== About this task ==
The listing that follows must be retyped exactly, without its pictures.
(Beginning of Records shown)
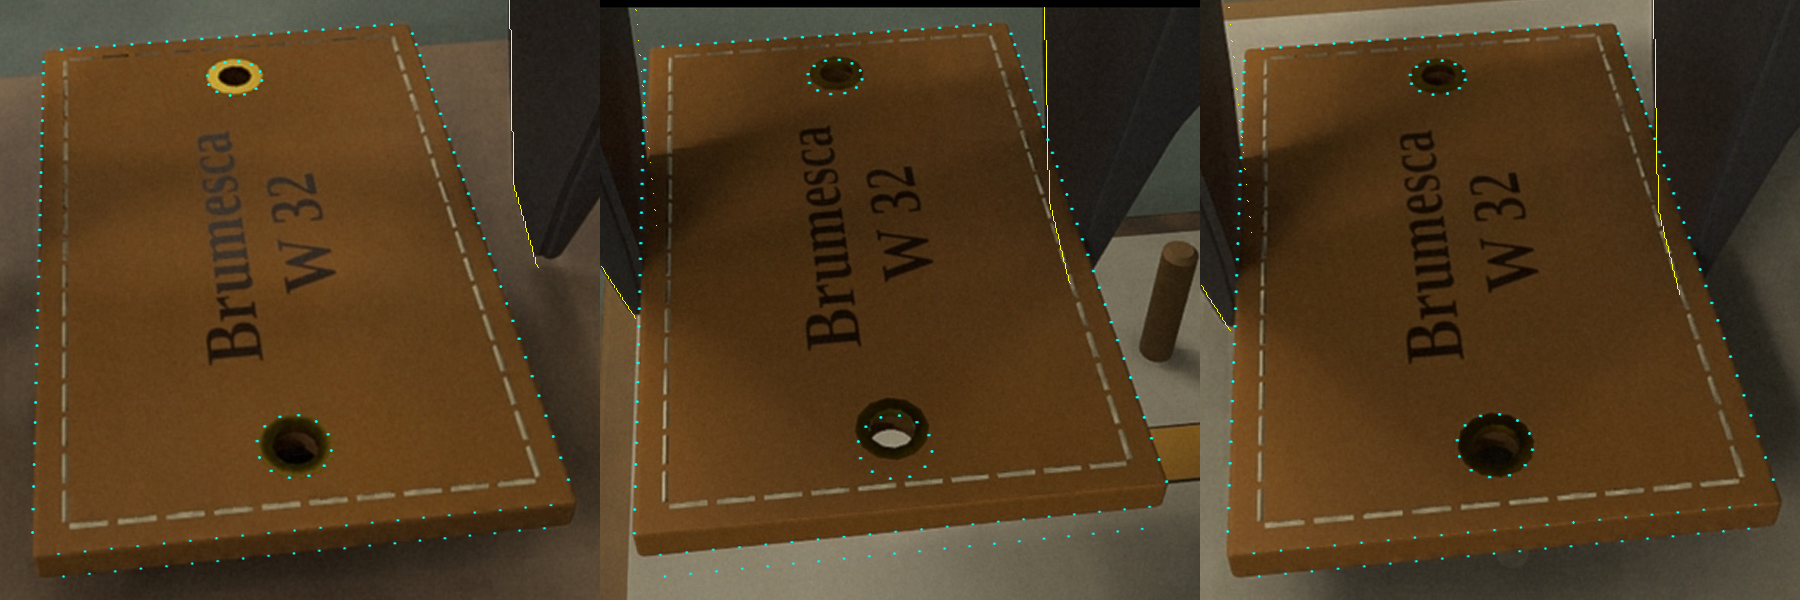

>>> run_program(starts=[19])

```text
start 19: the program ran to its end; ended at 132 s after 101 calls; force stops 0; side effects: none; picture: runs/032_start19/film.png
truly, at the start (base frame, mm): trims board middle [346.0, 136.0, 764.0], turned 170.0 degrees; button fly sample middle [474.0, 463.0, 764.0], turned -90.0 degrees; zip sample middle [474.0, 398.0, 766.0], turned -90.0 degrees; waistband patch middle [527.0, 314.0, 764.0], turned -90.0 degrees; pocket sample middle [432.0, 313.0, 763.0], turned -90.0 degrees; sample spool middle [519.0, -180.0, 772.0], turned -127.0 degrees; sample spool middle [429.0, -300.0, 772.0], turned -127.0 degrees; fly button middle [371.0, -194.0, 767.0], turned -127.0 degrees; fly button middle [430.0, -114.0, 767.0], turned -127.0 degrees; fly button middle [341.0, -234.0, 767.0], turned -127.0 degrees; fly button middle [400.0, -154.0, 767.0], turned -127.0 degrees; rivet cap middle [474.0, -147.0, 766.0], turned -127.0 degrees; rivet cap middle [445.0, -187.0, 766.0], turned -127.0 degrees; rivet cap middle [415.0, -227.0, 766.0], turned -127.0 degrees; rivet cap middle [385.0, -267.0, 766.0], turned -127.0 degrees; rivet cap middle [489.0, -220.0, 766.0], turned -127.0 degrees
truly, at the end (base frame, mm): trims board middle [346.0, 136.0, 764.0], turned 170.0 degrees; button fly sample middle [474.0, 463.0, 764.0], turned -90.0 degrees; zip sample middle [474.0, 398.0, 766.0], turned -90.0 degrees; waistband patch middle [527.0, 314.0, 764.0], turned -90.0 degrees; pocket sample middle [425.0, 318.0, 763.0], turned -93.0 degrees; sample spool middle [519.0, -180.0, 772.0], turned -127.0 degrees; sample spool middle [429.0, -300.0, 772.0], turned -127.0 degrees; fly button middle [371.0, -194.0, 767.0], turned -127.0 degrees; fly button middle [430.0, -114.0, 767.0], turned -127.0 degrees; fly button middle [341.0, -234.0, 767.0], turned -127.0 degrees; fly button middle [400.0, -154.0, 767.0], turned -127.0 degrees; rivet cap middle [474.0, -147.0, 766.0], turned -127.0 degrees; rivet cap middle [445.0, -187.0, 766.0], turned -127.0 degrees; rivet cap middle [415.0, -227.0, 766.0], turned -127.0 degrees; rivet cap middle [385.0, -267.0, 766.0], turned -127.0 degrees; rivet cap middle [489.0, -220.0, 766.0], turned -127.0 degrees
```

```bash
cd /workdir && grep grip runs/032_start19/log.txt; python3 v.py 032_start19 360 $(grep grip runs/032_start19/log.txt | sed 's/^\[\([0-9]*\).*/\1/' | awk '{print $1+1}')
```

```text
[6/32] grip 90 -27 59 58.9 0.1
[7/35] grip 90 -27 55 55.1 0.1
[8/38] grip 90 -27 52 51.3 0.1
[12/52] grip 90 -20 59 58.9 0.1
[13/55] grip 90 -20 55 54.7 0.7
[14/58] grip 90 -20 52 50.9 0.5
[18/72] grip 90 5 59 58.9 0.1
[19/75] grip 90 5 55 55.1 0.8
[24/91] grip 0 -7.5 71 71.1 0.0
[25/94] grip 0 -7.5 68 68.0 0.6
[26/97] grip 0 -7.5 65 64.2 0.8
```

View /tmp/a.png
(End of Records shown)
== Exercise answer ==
>>> run_program(starts=[19])

```text
start 19: the program ran to its end; ended at 132 s after 101 calls; force stops 0; side effects: none; picture: runs/032_start19/film.png
truly, at the start (base frame, mm): trims board middle [346.0, 136.0, 764.0], turned 170.0 degrees; button fly sample middle [474.0, 463.0, 764.0], turned -90.0 degrees; zip sample middle [474.0, 398.0, 766.0], turned -90.0 degrees; waistband patch middle [527.0, 314.0, 764.0], turned -90.0 degrees; pocket sample middle [432.0, 313.0, 763.0], turned -90.0 degrees; sample spool middle [519.0, -180.0, 772.0], turned -127.0 degrees; sample spool middle [429.0, -300.0, 772.0], turned -127.0 degrees; fly button middle [371.0, -194.0, 767.0], turned -127.0 degrees; fly button middle [430.0, -114.0, 767.0], turned -127.0 degrees; fly button middle [341.0, -234.0, 767.0], turned -127.0 degrees; fly button middle [400.0, -154.0, 767.0], turned -127.0 degrees; rivet cap middle [474.0, -147.0, 766.0], turned -127.0 degrees; rivet cap middle [445.0, -187.0, 766.0], turned -127.0 degrees; rivet cap middle [415.0, -227.0, 766.0], turned -127.0 degrees; rivet cap middle [385.0, -267.0, 766.0], turned -127.0 degrees; rivet cap middle [489.0, -220.0, 766.0], turned -127.0 degrees
truly, at the end (base frame, mm): trims board middle [346.0, 136.0, 764.0], turned 170.0 degrees; button fly sample middle [474.0, 463.0, 764.0], turned -90.0 degrees; zip sample middle [474.0, 398.0, 766.0], turned -90.0 degrees; waistband patch middle [527.0, 314.0, 764.0], turned -90.0 degrees; pocket sample middle [425.0, 318.0, 763.0], turned -93.0 degrees; sample spool middle [519.0, -180.0, 772.0], turned -127.0 degrees; sample spool middle [429.0, -300.0, 772.0], turned -127.0 degrees; fly button middle [371.0, -194.0, 767.0], turned -127.0 degrees; fly button middle [430.0, -114.0, 767.0], turned -127.0 degrees; fly button middle [341.0, -234.0, 767.0], turned -127.0 degrees; fly button middle [400.0, -154.0, 767.0], turned -127.0 degrees; rivet cap middle [474.0, -147.0, 766.0], turned -127.0 degrees; rivet cap middle [445.0, -187.0, 766.0], turned -127.0 degrees; rivet cap middle [415.0, -227.0, 766.0], turned -127.0 degrees; rivet cap middle [385.0, -267.0, 766.0], turned -127.0 degrees; rivet cap middle [489.0, -220.0, 766.0], turned -127.0 degrees
```

```bash
cd /workdir && grep grip runs/032_start19/log.txt; python3 v.py 032_start19 360 $(grep grip runs/032_start19/log.txt | sed 's/^\[\([0-9]*\).*/\1/' | awk '{print $1+1}')
```

```text
[6/32] grip 90 -27 59 58.9 0.1
[7/35] grip 90 -27 55 55.1 0.1
[8/38] grip 90 -27 52 51.3 0.1
[12/52] grip 90 -20 59 58.9 0.1
[13/55] grip 90 -20 55 54.7 0.7
[14/58] grip 90 -20 52 50.9 0.5
[18/72] grip 90 5 59 58.9 0.1
[19/75] grip 90 5 55 55.1 0.8
[24/91] grip 0 -7.5 71 71.1 0.0
[25/94] grip 0 -7.5 68 68.0 0.6
[26/97] grip 0 -7.5 65 64.2 0.8
```

View /tmp/a.png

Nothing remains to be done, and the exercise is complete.